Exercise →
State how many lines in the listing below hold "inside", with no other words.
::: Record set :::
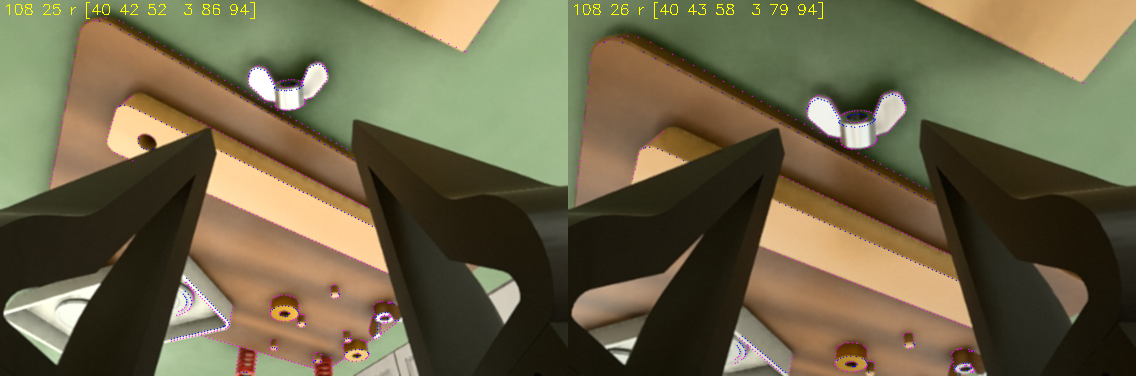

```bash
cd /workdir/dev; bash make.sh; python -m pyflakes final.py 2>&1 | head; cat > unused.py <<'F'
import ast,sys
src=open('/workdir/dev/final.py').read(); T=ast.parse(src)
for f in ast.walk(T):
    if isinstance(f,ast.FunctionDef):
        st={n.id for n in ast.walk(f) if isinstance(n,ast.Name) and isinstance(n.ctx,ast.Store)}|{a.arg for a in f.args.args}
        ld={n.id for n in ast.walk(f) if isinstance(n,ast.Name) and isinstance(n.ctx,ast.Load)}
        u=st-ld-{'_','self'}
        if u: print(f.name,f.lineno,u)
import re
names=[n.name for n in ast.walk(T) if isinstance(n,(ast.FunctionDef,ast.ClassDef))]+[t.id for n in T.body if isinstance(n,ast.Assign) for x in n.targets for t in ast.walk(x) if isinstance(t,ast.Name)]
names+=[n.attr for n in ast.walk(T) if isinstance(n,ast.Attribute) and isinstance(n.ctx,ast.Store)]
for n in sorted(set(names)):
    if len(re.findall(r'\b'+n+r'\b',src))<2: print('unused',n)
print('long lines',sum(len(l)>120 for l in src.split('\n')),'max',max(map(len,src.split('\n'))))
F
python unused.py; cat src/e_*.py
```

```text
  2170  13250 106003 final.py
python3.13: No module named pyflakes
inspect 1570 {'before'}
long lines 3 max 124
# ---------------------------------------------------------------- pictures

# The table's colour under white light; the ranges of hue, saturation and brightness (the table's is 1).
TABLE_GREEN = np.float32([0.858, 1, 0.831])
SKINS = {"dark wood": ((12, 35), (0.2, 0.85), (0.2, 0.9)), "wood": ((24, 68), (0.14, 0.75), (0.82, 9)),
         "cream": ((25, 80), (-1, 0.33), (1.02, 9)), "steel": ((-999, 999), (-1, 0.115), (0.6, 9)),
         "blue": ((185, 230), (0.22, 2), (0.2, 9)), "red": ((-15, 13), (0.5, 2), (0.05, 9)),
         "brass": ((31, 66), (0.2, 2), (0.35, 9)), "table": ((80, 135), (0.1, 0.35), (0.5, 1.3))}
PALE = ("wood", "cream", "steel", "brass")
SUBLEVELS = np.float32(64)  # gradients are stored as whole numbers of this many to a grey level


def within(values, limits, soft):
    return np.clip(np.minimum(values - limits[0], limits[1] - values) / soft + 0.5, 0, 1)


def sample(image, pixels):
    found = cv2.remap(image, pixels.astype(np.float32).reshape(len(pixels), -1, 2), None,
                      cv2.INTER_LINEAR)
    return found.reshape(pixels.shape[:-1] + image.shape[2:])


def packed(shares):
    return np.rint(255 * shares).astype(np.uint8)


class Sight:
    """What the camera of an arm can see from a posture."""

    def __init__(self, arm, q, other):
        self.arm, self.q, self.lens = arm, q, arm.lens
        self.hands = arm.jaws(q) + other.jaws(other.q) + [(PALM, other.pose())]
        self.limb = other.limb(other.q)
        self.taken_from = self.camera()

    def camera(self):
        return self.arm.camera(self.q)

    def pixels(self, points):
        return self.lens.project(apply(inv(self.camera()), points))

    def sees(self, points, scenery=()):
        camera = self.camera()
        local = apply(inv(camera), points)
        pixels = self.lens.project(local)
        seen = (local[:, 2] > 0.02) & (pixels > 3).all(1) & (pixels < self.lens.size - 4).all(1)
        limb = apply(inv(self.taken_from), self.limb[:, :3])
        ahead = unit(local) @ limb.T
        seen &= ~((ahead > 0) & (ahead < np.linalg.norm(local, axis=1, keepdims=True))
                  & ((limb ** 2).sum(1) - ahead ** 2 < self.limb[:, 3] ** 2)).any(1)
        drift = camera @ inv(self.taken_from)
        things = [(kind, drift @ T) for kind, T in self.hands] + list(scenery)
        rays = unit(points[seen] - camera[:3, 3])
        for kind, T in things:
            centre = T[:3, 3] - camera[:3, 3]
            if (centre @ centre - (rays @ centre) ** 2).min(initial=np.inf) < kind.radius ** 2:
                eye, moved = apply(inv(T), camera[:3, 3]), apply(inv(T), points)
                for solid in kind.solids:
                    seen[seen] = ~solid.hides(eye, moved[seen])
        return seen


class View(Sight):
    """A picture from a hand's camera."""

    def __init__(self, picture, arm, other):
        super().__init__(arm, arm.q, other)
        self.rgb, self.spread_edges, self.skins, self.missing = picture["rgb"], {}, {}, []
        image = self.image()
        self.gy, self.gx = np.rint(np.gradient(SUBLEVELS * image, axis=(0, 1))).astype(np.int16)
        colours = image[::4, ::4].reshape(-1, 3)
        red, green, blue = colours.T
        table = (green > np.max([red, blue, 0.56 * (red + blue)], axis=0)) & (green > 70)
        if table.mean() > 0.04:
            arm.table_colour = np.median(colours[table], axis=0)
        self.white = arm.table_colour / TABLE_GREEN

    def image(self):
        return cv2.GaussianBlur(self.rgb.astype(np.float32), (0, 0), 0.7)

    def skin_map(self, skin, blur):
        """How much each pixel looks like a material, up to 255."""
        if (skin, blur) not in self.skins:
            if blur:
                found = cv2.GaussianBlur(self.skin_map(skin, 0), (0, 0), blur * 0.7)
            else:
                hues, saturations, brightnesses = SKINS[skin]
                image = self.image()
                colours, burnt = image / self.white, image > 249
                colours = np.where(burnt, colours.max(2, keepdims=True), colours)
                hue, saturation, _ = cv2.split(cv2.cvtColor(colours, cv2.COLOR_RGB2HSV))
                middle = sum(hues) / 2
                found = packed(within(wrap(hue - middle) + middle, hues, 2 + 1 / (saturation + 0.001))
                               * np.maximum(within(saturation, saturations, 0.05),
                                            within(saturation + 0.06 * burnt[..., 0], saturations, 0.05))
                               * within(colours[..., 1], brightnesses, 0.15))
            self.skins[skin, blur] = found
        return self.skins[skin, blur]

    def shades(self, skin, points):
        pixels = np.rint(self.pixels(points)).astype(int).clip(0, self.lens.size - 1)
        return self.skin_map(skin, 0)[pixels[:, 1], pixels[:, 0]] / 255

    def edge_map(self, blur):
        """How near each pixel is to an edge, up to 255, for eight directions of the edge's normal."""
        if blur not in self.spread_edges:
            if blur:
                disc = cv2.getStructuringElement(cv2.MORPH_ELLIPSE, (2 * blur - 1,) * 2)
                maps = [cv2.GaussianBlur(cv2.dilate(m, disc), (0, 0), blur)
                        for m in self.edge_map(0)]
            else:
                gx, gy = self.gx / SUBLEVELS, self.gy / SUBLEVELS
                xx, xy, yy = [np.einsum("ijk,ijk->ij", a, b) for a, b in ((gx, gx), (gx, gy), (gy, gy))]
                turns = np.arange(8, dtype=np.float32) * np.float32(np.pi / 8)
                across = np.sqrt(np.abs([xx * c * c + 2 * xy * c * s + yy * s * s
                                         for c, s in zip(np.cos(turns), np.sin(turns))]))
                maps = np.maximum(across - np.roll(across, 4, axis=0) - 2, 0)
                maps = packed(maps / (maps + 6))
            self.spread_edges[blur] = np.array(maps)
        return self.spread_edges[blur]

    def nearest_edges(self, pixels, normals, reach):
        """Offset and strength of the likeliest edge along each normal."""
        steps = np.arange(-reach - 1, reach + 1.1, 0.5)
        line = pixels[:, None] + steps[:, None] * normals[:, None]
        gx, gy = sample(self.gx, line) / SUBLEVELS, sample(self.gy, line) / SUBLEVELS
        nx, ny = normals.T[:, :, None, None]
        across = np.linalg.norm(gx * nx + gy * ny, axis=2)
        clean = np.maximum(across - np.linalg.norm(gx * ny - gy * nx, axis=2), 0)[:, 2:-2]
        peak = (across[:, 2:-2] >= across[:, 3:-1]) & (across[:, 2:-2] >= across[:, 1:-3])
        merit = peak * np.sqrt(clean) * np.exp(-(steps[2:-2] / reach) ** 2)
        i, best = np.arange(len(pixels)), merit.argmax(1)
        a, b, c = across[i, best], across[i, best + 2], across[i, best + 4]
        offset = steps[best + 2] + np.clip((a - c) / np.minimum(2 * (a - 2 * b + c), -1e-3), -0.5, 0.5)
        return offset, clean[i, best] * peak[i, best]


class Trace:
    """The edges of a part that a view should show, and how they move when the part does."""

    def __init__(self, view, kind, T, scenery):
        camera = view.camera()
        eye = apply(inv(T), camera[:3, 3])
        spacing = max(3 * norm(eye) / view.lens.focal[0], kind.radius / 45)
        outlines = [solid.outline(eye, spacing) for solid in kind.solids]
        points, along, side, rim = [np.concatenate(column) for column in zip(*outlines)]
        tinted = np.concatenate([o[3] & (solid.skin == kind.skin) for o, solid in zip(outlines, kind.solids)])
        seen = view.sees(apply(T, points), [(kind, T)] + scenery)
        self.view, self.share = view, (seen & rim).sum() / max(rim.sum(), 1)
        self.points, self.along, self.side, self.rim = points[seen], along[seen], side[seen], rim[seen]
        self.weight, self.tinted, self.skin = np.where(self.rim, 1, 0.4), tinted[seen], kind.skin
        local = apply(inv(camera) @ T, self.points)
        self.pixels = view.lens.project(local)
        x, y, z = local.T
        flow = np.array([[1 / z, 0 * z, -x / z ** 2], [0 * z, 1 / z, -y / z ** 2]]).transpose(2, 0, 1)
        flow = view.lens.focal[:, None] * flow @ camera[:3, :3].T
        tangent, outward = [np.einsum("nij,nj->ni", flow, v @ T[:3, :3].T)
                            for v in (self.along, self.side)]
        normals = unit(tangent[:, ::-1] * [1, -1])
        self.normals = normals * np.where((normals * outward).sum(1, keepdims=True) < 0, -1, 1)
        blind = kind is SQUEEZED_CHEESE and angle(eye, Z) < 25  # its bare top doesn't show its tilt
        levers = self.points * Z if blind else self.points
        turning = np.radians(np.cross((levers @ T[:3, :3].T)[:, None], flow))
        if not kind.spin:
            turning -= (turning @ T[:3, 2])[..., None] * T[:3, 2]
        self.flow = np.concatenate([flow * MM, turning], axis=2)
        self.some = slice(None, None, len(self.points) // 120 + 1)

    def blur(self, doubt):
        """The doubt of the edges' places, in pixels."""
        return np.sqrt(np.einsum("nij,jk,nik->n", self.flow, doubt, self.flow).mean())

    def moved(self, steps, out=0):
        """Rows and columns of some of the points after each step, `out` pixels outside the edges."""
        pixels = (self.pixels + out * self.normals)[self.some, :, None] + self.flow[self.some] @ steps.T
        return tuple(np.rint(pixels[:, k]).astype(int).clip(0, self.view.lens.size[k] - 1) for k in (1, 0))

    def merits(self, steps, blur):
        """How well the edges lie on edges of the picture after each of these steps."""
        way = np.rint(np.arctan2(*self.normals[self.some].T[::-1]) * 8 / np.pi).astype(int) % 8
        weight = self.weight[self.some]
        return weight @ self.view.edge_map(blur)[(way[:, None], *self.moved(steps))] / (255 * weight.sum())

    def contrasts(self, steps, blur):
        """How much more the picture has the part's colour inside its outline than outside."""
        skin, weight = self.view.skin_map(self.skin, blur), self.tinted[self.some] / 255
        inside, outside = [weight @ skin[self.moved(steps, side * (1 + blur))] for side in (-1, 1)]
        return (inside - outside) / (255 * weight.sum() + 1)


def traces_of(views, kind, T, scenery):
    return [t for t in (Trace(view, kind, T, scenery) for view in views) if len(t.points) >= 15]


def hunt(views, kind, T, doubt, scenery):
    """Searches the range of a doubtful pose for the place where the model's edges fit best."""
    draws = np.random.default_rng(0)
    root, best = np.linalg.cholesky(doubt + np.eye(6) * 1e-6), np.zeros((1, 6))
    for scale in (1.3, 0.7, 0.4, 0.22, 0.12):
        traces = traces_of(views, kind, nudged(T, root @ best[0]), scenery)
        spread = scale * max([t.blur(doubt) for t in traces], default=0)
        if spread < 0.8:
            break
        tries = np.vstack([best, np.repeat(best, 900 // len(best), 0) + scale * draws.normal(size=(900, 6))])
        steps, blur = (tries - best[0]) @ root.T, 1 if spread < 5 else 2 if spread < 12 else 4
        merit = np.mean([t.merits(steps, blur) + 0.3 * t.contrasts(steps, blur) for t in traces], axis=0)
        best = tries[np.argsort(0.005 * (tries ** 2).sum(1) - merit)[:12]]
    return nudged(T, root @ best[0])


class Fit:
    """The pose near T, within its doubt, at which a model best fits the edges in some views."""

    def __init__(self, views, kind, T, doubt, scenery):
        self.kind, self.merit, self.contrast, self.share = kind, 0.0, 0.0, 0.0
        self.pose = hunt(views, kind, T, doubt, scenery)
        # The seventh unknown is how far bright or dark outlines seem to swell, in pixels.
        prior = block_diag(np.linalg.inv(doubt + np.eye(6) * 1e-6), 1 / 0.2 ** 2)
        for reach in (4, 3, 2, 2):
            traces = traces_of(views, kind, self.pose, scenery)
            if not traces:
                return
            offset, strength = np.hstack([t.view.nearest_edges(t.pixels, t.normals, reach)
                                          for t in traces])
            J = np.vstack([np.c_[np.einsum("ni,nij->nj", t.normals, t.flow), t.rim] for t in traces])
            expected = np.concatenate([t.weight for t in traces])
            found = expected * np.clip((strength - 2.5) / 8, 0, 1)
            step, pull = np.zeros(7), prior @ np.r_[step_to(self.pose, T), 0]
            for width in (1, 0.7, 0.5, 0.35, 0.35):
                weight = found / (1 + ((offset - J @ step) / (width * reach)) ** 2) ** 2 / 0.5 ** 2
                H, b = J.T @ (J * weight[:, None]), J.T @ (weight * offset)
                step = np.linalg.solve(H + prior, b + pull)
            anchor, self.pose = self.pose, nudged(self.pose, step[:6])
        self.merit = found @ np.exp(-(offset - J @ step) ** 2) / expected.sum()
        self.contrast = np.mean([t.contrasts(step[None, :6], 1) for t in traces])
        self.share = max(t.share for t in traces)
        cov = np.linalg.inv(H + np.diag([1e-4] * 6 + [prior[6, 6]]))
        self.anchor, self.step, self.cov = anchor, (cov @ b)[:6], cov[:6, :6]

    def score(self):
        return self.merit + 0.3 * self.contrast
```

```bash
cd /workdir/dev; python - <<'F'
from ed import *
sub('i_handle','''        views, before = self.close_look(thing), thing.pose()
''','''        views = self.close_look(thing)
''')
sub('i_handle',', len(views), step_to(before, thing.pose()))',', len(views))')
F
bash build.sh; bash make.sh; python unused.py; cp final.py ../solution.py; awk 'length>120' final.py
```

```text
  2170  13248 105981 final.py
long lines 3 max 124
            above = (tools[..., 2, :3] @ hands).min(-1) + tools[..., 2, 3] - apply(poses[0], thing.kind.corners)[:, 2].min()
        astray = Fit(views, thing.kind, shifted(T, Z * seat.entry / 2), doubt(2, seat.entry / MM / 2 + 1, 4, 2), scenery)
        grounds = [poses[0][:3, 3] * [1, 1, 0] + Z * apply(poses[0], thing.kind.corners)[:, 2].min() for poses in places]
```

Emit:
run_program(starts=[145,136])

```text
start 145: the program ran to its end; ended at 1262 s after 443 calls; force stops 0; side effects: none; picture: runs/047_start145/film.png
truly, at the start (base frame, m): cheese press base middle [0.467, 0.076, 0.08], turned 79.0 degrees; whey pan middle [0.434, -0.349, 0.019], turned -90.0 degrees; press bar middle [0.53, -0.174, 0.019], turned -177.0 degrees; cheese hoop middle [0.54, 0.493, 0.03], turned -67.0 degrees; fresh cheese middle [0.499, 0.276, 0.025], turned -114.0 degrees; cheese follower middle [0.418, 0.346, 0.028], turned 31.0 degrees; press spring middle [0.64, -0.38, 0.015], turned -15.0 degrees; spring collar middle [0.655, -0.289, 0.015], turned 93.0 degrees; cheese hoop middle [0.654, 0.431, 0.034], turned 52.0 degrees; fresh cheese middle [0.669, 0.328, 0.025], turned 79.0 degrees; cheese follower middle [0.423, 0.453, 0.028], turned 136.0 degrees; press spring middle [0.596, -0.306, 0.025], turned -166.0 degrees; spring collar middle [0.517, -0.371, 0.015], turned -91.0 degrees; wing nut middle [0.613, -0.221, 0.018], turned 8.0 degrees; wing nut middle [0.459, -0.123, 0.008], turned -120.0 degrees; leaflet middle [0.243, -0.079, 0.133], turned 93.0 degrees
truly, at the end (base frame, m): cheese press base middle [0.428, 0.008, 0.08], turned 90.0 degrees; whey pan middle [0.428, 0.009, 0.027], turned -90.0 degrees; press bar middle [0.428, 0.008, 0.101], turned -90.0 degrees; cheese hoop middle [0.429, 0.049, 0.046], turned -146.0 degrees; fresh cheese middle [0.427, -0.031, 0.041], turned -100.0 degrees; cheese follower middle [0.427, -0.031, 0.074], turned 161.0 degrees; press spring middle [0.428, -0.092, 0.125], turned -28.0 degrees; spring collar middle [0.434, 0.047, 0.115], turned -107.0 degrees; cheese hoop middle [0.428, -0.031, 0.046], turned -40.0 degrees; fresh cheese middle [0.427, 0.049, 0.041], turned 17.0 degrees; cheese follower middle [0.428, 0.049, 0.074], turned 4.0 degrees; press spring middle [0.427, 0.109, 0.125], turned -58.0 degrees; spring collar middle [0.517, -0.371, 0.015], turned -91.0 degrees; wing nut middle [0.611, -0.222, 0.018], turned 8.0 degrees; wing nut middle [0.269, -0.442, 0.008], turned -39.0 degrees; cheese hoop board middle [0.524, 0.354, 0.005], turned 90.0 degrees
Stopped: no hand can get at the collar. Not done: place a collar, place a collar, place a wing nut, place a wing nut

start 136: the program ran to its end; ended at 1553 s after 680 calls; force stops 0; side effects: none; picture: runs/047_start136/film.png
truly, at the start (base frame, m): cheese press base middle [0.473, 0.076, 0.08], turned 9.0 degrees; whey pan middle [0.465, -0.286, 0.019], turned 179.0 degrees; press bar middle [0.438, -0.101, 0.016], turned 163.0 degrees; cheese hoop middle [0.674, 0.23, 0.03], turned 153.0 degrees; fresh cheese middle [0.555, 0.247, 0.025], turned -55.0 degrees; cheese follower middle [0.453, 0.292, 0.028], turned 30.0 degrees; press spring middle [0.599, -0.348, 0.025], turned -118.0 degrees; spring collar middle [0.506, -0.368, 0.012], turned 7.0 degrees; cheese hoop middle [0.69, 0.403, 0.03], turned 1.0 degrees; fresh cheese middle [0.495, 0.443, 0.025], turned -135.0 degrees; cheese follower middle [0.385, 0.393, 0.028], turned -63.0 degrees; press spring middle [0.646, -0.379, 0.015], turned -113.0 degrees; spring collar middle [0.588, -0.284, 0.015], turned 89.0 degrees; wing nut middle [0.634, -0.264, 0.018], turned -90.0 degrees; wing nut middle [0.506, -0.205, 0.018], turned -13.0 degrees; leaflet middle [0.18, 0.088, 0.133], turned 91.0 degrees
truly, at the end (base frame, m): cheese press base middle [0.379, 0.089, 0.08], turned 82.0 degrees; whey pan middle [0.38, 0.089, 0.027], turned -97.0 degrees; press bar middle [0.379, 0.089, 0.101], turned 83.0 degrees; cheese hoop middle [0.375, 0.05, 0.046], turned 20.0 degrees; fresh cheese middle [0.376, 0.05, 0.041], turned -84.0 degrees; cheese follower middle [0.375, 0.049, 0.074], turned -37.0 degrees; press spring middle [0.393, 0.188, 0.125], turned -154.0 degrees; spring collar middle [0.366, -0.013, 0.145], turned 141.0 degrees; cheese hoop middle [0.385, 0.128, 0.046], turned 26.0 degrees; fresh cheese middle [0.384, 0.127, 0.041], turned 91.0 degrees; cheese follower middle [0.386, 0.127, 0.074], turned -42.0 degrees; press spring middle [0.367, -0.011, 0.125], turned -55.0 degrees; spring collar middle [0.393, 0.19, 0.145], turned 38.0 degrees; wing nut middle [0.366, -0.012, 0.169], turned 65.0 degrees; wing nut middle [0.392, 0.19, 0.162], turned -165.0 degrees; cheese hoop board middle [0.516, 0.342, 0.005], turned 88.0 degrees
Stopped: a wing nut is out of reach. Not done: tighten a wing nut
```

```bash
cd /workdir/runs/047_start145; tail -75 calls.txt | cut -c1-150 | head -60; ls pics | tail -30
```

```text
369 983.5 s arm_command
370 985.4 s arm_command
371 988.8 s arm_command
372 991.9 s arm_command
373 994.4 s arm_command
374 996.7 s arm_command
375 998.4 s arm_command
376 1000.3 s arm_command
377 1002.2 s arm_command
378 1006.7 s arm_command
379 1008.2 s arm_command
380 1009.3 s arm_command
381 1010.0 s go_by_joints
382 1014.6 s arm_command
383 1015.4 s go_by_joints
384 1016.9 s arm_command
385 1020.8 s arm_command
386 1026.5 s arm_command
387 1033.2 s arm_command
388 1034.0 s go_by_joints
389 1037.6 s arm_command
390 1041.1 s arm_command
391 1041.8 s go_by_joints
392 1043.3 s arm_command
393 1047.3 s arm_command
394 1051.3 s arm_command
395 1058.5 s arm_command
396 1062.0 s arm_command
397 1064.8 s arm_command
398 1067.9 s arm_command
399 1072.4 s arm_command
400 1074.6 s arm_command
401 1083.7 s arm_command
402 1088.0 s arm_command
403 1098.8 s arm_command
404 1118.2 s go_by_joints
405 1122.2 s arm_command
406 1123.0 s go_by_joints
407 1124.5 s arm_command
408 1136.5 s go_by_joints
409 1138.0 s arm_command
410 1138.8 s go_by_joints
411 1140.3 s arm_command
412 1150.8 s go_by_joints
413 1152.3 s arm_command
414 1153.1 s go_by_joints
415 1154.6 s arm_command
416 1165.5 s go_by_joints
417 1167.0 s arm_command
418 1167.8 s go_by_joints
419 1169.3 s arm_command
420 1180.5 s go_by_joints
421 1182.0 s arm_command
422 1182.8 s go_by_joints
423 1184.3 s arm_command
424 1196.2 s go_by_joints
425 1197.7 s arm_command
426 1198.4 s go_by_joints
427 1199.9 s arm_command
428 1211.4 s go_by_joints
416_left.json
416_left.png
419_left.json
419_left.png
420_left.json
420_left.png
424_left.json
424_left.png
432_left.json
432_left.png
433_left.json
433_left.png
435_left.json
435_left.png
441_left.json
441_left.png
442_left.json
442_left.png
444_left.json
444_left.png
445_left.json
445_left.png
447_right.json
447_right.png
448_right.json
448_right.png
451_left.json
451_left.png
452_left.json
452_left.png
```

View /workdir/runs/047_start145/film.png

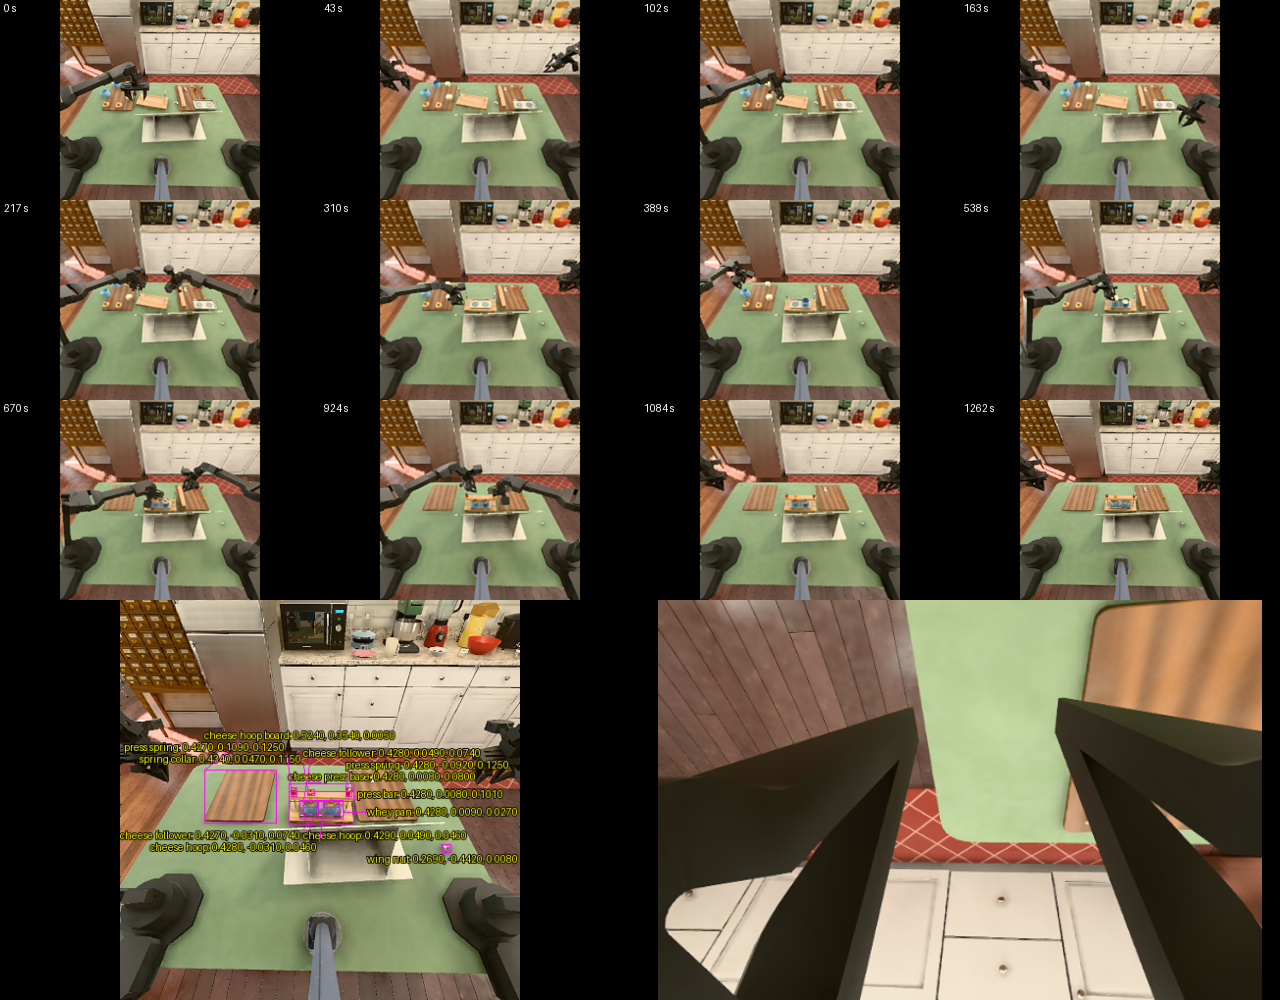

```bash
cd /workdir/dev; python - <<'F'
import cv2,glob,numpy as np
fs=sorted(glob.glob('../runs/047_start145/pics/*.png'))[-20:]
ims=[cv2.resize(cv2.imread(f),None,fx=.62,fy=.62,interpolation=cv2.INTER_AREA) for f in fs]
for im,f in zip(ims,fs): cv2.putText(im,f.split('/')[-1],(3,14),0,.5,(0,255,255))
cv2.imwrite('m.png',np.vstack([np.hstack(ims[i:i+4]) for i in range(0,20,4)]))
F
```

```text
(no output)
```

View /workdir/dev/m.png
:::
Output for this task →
3